I'm almost embarrassed to admit that my interest in him was sparked when I watched Bright Star. I get snobby sometimes about that kind of thing, and it goes against my admittedly unfortunate nature to have things recommended to me, especially when I've spent so much time reading his peers' work. It just seems so ignorantly gauche. But here I am, admitting it anyway, because I always feel guilty for thinking like a snob. It helps that it was an amazing film I could never be embarrassed to be a fan of, and that I'm a sucker for a good unrequited love story, which Keats happened to be right in the middle of when he died.
Tennyson, Wordsworth, Byron, Whitman. They've been like drugs to me over the years. I get addicted for short periods of time, drowning in their rhythm and alliteration. And then I resurface, digging back into fiction and forgetting about the entire genre until the next time I'm feeling spacey and sad. But there's a particular poem of Keats' that I can't seem to shake, even though I'm several months into my latest fiction binge. I know it by heart now, which is a first, because despite nursing a lifelong, half-assed addiction to it, poetry has never been something I've kept close to my breast. It's always been more of a healing, medicinal thing, rather than something that I chose to make part of myself. But this poem is a part of me now. I know it inside and out, and I've never coveted something written by another quite like this. If I had written this sonnet, I could say that it was steeped in who I am, and who I want to be. But, obviously, I didn't, so I just have to settle for wishing JK and I could get coffee sometime. Funny. I find myself wanting to get coffee with the deceased almost more often than the living.

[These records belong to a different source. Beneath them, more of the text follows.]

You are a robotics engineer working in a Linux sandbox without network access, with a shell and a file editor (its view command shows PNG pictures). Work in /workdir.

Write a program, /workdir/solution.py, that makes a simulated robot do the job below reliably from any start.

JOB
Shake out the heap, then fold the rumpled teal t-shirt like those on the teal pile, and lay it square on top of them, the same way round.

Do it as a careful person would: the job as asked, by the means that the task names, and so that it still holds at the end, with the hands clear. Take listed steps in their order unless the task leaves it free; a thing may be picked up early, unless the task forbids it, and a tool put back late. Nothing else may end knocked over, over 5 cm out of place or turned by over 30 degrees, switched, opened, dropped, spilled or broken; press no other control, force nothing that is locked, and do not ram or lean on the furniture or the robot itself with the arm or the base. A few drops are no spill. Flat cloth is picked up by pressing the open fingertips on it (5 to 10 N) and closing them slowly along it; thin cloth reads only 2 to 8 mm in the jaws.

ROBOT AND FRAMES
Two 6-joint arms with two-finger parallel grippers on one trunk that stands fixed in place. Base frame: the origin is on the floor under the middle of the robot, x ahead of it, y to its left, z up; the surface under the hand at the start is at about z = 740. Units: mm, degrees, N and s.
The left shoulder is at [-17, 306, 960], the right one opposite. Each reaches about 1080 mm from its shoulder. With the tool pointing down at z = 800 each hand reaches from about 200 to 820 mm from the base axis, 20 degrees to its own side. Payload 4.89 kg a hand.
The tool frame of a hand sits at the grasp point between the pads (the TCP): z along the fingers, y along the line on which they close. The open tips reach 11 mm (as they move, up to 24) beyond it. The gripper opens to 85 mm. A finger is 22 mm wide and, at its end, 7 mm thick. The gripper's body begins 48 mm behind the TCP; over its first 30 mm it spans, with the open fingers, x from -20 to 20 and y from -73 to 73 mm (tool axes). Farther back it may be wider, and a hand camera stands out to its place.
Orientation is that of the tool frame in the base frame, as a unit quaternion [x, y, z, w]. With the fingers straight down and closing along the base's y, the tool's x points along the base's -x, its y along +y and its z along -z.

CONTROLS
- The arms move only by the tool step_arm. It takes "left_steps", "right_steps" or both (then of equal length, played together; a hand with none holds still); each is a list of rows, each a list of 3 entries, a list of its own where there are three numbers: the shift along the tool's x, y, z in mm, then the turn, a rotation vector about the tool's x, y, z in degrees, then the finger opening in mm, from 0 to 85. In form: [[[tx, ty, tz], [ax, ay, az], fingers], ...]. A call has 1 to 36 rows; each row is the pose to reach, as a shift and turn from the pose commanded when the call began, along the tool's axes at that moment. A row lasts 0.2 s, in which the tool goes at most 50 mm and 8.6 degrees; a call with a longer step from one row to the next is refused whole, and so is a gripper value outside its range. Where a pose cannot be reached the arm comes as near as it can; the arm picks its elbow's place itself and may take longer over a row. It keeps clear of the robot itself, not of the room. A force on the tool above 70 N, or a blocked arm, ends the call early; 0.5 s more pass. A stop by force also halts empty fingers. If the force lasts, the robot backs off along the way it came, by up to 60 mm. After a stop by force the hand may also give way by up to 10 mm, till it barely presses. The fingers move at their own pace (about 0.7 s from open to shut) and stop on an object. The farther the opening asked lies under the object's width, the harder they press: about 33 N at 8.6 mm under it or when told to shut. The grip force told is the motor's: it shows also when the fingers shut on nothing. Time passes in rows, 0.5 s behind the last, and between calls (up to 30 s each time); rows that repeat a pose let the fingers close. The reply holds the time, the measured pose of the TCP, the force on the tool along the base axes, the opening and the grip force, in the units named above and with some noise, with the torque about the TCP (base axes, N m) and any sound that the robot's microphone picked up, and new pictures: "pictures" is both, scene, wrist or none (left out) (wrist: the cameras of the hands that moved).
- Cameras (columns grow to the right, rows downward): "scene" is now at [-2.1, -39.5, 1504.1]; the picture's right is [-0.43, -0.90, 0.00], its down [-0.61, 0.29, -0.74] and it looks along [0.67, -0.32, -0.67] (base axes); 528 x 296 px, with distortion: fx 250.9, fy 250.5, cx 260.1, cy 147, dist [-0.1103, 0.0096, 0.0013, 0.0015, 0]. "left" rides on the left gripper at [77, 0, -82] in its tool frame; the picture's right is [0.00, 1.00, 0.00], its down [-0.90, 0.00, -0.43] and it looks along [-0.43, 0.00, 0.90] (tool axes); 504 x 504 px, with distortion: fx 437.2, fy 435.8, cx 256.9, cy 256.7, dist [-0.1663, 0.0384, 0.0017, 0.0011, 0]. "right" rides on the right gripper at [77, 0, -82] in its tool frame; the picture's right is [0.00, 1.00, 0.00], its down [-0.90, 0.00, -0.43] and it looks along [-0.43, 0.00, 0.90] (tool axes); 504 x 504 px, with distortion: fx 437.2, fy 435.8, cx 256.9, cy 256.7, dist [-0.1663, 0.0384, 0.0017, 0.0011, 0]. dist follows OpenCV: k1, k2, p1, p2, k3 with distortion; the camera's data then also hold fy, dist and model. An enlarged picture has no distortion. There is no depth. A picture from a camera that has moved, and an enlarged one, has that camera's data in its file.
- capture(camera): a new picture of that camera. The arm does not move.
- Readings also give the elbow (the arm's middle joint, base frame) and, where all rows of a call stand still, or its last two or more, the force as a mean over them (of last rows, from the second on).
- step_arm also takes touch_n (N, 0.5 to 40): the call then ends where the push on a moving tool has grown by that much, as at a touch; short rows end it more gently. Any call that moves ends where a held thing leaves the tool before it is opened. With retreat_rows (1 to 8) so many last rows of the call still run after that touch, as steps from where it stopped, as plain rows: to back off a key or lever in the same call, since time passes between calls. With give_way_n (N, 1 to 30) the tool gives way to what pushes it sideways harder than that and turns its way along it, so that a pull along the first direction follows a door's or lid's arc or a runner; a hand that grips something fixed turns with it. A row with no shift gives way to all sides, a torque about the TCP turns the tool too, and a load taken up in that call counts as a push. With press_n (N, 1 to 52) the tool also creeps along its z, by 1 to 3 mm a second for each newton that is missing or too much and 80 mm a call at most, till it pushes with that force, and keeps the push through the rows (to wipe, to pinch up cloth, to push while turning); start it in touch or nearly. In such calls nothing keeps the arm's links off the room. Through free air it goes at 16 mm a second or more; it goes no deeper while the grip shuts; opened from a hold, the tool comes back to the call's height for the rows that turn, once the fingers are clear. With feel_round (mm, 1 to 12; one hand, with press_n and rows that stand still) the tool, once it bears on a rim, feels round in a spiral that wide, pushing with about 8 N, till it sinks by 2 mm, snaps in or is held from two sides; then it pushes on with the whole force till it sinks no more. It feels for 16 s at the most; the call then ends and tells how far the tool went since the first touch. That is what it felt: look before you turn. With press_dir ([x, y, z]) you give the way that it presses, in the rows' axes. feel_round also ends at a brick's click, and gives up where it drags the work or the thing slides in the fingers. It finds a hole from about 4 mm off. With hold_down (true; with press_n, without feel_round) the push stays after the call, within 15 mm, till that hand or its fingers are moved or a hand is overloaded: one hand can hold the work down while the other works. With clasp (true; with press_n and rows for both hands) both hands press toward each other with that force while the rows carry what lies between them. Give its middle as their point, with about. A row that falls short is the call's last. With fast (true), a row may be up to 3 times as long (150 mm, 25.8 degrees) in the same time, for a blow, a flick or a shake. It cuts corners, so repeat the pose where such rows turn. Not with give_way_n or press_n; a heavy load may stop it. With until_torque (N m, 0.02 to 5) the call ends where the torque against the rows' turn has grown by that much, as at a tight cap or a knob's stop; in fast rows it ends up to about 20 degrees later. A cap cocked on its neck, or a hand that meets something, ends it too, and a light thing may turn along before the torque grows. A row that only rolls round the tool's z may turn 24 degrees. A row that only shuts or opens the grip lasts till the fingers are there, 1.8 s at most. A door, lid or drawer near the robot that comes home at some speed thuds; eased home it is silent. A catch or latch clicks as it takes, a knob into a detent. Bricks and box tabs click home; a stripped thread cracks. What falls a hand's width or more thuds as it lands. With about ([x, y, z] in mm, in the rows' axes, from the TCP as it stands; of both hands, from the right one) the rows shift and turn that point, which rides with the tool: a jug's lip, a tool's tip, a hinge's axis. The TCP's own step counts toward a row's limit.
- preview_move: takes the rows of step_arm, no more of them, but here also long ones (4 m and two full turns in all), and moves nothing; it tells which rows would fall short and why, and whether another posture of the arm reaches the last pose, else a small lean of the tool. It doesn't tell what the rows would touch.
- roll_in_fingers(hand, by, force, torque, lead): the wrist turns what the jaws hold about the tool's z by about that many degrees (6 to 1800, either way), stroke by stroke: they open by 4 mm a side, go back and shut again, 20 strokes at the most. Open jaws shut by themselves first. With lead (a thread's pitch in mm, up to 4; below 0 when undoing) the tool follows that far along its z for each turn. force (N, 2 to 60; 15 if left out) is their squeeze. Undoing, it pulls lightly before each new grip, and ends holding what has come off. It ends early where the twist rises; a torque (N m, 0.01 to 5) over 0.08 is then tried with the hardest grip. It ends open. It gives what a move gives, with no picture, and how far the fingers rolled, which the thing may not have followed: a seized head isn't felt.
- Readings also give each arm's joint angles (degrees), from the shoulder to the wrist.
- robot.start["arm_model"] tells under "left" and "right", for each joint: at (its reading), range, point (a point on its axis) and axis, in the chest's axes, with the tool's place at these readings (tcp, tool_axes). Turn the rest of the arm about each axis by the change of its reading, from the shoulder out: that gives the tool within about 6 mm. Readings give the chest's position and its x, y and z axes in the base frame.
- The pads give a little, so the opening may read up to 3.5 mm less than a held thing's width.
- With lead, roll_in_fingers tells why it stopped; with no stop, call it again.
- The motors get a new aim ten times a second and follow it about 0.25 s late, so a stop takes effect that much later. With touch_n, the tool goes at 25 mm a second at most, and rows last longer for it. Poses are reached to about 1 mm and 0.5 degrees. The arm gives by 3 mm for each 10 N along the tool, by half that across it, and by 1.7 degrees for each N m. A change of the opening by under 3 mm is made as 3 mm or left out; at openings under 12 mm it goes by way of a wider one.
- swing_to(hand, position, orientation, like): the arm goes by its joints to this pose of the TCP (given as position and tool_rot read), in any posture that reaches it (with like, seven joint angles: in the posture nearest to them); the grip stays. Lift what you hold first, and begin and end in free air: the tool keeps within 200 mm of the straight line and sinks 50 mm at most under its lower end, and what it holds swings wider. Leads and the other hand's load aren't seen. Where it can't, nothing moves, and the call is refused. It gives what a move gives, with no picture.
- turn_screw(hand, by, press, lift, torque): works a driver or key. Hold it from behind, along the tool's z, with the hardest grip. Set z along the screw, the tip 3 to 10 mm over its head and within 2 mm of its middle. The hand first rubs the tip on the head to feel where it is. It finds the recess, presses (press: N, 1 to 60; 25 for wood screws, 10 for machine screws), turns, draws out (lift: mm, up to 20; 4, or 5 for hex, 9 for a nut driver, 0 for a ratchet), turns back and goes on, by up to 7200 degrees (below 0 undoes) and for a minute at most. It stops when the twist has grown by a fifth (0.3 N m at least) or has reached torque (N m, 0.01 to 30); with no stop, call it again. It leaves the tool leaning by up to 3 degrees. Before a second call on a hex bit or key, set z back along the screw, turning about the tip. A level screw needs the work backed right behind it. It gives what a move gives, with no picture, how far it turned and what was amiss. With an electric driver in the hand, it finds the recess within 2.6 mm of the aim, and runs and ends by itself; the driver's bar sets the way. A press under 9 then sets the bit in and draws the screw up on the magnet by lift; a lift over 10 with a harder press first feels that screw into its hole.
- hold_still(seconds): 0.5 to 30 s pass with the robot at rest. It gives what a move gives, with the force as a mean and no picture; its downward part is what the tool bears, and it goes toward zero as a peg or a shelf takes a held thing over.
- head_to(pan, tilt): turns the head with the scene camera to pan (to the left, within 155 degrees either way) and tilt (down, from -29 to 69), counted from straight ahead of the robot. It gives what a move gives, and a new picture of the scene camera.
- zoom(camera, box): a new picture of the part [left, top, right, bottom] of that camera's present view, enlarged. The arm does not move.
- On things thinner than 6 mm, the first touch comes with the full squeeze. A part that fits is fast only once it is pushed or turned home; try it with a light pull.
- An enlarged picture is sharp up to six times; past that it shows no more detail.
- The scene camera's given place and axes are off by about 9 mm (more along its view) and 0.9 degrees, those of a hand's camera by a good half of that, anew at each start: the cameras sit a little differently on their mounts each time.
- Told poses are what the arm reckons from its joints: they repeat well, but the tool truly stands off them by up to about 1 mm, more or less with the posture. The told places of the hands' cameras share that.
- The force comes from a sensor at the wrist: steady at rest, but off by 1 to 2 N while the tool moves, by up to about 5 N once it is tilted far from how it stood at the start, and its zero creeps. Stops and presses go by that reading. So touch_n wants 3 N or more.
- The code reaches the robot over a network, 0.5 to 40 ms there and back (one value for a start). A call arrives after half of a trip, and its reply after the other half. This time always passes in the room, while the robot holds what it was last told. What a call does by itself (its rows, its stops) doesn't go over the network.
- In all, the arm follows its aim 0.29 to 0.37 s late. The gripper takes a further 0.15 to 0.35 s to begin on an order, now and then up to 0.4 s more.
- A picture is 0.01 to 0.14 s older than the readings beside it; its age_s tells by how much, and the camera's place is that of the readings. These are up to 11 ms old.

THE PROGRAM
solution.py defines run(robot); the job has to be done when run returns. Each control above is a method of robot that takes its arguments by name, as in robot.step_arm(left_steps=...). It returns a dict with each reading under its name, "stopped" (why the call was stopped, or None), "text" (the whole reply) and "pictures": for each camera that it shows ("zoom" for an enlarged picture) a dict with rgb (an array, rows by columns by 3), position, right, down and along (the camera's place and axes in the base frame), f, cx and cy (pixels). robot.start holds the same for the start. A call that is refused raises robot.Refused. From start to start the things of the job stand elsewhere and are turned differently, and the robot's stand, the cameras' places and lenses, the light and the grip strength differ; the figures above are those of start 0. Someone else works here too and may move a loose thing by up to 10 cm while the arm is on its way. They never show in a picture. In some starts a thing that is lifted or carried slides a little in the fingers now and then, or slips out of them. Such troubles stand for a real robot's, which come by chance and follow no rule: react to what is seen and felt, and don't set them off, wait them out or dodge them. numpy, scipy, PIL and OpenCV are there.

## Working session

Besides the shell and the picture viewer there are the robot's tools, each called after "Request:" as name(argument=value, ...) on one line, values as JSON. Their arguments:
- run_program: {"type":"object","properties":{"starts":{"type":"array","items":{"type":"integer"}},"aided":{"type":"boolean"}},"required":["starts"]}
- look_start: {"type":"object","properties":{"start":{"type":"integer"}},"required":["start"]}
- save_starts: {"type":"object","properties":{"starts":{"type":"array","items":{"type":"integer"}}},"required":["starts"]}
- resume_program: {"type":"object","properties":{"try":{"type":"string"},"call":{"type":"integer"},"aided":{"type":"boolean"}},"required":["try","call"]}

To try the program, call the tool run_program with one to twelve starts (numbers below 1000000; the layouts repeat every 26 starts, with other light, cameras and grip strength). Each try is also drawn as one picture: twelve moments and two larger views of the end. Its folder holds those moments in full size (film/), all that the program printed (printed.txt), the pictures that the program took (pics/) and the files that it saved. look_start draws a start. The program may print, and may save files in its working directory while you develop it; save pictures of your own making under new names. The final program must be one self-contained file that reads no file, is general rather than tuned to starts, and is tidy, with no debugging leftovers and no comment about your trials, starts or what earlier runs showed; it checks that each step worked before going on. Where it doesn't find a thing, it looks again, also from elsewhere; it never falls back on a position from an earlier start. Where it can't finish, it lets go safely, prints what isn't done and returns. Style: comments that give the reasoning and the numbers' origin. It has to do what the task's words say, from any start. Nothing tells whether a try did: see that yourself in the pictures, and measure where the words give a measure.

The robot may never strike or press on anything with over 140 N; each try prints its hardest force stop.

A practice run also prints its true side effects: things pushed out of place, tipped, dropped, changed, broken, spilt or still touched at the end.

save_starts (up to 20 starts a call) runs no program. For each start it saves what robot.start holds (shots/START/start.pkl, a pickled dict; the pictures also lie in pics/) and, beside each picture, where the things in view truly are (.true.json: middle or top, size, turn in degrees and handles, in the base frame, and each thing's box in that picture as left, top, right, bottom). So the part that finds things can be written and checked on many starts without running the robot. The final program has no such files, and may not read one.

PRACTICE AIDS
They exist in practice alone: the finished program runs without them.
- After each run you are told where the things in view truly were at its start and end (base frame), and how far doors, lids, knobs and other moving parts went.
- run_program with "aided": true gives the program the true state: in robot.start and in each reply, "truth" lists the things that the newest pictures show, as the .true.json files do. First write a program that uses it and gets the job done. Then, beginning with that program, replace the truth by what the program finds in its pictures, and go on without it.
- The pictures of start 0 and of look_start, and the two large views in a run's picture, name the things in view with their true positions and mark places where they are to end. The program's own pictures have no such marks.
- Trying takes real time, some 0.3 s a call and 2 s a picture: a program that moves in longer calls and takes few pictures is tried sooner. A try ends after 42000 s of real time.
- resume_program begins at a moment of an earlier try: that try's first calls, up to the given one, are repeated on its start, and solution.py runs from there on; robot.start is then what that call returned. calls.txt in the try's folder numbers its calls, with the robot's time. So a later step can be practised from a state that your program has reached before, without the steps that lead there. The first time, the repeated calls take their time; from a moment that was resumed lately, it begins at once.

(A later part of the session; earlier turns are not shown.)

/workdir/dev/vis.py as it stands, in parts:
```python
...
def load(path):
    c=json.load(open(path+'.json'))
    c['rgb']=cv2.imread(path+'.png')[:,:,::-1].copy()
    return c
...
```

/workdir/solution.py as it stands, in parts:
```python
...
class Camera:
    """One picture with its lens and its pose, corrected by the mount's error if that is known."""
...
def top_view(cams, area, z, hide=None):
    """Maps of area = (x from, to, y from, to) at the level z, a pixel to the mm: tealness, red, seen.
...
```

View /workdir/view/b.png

When I have fears that I may cease to be
Before my pen has glean'd my teeming brain,
Before high piled books, in charact'ry,
Hold like rich garners the full-ripen'd grain;
When I behold, upon the night's starr'd face,
Huge cloudy symbols of a high romance,
And think that I may never live to trace
Their shadows, with the magic hand of chance;
And when I feel, fair creature of an hour!
That I shall never look upon thee more,
Never have relish in the faery power
Of unreflecting love;—then on the shore
Of the wide world I stand alone, and think,
Till Love and Fame to nothingness do sink.